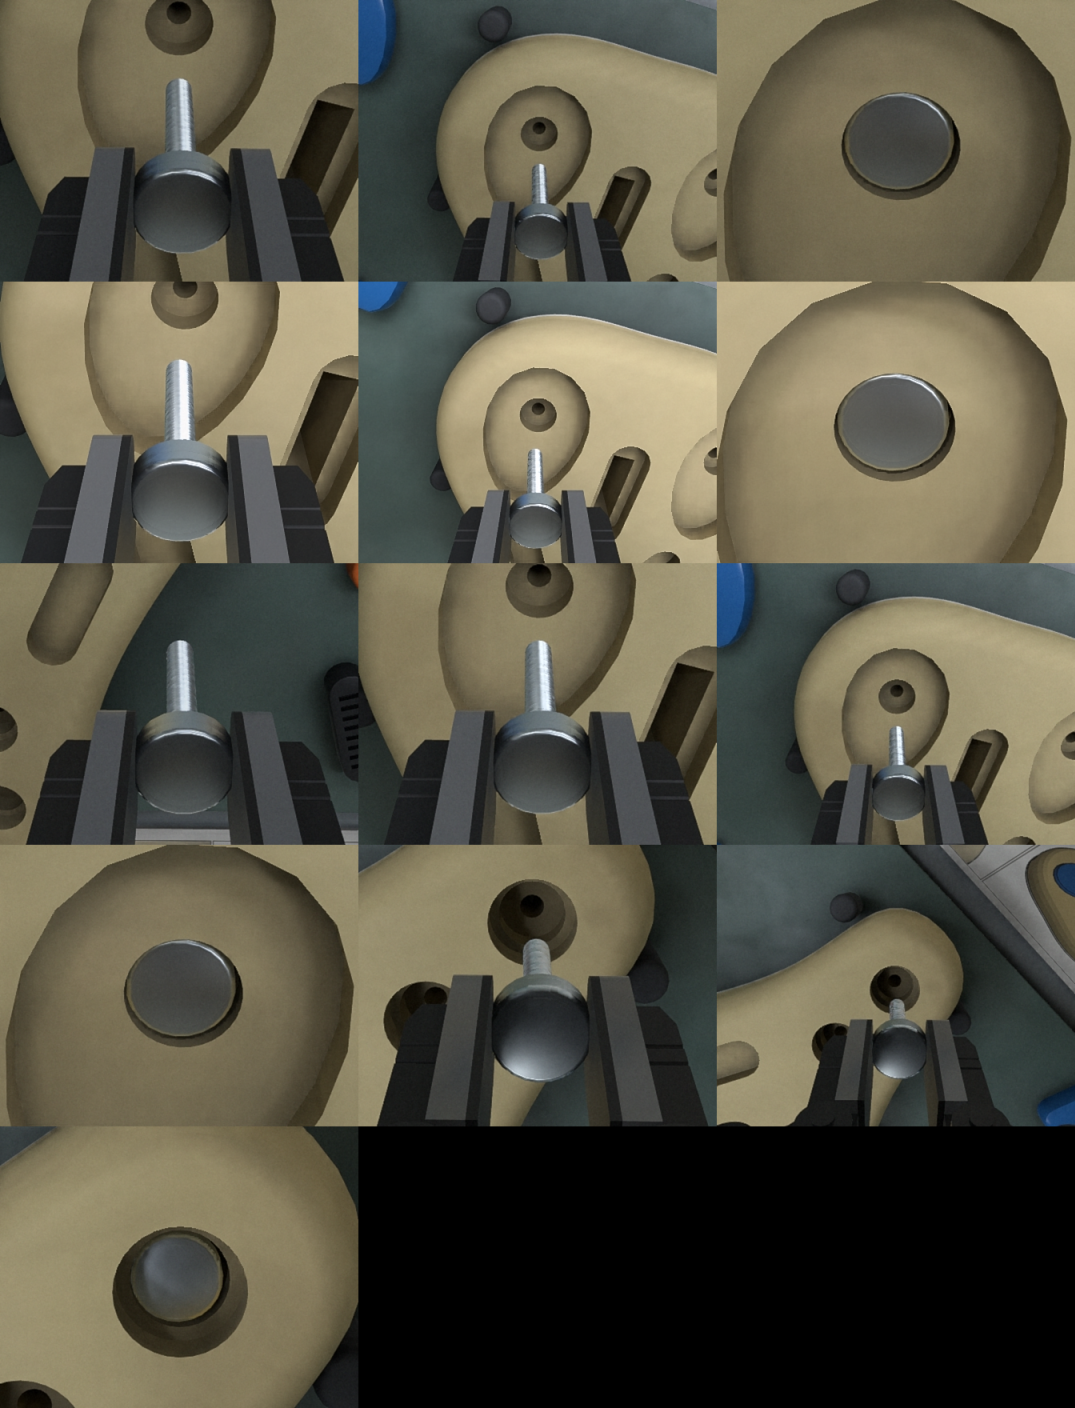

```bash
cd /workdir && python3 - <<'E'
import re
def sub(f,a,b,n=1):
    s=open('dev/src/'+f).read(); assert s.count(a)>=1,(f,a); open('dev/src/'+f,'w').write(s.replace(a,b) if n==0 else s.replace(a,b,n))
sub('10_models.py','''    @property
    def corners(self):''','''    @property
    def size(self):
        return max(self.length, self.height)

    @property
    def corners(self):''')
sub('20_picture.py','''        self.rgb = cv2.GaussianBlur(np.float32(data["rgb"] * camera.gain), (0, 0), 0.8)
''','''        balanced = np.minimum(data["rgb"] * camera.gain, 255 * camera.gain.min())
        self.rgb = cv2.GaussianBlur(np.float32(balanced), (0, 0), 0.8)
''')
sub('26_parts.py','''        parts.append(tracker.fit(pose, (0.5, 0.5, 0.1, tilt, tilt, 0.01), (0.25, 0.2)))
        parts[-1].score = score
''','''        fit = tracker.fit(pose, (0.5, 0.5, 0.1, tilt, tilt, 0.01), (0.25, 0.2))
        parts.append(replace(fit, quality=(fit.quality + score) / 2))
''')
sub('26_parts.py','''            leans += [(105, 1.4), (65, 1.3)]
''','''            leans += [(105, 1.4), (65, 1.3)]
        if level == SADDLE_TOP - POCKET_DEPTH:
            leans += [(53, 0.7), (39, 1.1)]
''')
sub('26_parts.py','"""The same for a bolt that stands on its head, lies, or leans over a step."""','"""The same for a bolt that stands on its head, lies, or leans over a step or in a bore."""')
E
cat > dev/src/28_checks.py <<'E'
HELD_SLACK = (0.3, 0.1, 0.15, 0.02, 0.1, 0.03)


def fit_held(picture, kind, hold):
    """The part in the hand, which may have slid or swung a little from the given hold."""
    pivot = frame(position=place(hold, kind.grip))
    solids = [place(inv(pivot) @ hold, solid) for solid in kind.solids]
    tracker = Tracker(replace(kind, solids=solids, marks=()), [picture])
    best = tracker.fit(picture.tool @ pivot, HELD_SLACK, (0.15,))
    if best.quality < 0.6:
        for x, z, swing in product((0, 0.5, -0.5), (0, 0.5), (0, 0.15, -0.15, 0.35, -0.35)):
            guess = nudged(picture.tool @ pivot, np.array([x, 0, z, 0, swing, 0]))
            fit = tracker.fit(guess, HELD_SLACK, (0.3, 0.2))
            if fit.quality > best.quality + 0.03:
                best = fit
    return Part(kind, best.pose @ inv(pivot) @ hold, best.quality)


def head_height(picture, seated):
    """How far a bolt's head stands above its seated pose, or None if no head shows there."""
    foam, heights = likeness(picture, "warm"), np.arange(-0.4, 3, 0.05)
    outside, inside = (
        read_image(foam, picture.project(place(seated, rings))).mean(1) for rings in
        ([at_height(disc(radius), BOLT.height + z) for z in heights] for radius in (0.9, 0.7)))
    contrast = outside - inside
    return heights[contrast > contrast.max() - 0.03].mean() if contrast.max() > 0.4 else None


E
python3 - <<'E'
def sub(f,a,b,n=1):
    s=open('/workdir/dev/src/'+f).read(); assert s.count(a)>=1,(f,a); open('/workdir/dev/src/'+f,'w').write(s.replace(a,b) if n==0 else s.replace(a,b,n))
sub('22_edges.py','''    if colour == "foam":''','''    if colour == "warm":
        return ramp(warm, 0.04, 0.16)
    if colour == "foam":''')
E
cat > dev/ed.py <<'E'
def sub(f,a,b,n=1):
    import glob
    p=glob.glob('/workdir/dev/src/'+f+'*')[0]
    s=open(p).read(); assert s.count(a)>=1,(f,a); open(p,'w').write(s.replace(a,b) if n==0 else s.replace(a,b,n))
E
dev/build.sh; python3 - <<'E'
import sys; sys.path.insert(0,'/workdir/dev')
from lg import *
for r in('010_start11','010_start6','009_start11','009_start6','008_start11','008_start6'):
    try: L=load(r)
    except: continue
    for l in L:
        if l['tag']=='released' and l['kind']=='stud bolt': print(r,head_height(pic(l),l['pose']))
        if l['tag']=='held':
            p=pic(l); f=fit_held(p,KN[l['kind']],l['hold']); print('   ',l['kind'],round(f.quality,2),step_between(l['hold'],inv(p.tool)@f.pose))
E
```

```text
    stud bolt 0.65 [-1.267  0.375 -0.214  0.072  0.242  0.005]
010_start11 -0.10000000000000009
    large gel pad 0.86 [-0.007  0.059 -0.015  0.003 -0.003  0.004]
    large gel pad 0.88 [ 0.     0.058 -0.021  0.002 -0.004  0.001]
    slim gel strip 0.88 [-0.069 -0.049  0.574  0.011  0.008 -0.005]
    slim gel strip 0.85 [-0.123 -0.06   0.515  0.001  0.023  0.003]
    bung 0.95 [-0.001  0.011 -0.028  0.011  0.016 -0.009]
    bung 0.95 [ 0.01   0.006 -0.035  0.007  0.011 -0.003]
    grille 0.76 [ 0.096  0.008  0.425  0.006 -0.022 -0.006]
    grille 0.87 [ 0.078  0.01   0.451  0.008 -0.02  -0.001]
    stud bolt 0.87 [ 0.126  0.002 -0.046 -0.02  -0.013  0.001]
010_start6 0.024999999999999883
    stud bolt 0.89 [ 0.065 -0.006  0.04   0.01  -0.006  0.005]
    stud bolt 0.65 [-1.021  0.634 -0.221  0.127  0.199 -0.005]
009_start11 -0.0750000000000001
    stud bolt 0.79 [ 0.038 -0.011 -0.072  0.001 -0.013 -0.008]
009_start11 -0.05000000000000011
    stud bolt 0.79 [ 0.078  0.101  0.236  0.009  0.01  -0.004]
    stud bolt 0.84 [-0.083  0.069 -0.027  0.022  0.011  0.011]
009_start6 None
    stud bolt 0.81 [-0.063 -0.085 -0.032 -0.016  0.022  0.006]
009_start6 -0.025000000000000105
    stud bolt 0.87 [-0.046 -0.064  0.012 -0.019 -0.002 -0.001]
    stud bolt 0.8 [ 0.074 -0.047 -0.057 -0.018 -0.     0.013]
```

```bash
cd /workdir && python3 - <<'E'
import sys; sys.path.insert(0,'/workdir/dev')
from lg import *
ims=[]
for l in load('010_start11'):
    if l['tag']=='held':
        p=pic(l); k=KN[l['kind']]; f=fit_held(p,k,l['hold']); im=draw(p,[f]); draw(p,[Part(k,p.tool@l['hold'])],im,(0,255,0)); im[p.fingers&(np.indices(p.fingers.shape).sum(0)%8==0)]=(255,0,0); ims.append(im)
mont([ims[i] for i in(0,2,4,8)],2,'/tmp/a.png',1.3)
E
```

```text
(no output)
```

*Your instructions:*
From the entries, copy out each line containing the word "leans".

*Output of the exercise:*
sub('26_parts.py','''            leans += [(105, 1.4), (65, 1.3)]
''','''            leans += [(105, 1.4), (65, 1.3)]
            leans += [(53, 0.7), (39, 1.1)]
sub('26_parts.py','"""The same for a bolt that stands on its head, lies, or leans over a step."""','"""The same for a bolt that stands on its head, lies, or leans over a step or in a bore."""')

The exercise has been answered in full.